Die zweite große Instanz „aufrechter Literatur“ ist das Gewissen, das aber bekanntlich - wir haben den 9. November – manipulierbar ist. Nun gibt es ein kollektives Gewissen, das dem Zeitgeist, der Kultur, der Gruppenzugehörigkeit  verpflichtet ist, und ein persönliches Gewissen, erwachsen unter anderem aus den Wertevorstellungen der Herkunftsfamilie und gereift an eigenem Erleben und Reflektieren. Wenn beide im guten Sinne zusammenwirken, sind sie im glücklichen Fall ein hochsensibler Sensor - und gepaart mit dem Begriff „aufrecht“ ein zuverlässiger Wegweiser.
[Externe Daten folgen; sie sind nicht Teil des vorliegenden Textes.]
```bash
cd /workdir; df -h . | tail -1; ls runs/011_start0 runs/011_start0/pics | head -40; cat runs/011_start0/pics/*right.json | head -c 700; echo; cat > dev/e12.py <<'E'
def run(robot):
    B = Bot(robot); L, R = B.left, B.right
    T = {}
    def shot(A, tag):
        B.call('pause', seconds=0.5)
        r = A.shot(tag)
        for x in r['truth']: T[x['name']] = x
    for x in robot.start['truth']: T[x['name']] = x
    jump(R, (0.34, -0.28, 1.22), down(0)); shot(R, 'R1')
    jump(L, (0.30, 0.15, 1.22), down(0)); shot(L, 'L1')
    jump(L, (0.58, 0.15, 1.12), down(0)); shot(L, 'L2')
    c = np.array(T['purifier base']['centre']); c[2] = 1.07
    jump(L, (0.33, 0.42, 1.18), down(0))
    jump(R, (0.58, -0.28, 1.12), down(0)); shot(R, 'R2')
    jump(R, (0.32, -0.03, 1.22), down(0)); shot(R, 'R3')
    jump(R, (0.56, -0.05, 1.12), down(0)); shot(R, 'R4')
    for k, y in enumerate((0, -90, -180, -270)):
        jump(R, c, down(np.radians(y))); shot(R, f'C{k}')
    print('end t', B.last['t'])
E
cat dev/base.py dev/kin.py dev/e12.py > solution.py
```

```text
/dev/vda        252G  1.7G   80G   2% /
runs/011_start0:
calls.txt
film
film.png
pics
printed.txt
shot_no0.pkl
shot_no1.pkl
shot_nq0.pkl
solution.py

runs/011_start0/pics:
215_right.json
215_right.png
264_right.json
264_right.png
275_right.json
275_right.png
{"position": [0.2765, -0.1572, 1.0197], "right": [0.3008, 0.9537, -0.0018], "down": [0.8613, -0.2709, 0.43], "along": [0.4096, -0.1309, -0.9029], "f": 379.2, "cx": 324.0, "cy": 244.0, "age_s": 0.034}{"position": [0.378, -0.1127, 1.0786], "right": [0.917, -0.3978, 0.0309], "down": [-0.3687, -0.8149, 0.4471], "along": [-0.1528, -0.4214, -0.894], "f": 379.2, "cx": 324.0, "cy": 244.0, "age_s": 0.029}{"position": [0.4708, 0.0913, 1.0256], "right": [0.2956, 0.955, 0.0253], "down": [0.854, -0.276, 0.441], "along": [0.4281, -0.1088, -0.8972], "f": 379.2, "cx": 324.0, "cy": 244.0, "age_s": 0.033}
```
Der „aufrechte Gang“ entsteht durch eine gesunde Haltung und nicht mit Hilfe eines Korsetts, das andere gefertigt haben und das seinem Träger eine nur scheinbare Standfestigkeit verleiht. Hier denke ich an Gedankenkorsetts durch Ideologien, Vorurteile und Egoismen. „Aufrecht“ darf auch nicht missverstanden werden als unnachgiebig, weil uneinsichtig. Es geht nicht darum, eine Meinung stramm durchzuziehen und Einwände nicht zuzulassen. Es geht vielmehr um eine zutiefst dem Leben zugewandte Haltung, die aufmerksam bleibt für neue Erkenntnisse. Ein Schreibender, der die Konsequenzen seiner Schriften im Blick behält, der also Verantwortung für sein Schreiben übernimmt, wird nicht so leicht das rechte Maß verlieren. Arbeiten wir daran, jeden Tag neu. 

Ich bedanke mich bei Dir, lieber Hans-Werner, als Initiator des Preises, und bei Dir Michael, dass Ihr bei den Überlegungen zur Preisvergabe an mich gedacht und für mich gesprochen habt. Das ehrt mich sehr, der Alfred-Müller-Felsenburg-Preis wird mir ein Ansporn sein. Vielen Dank für  Ihre Geduld.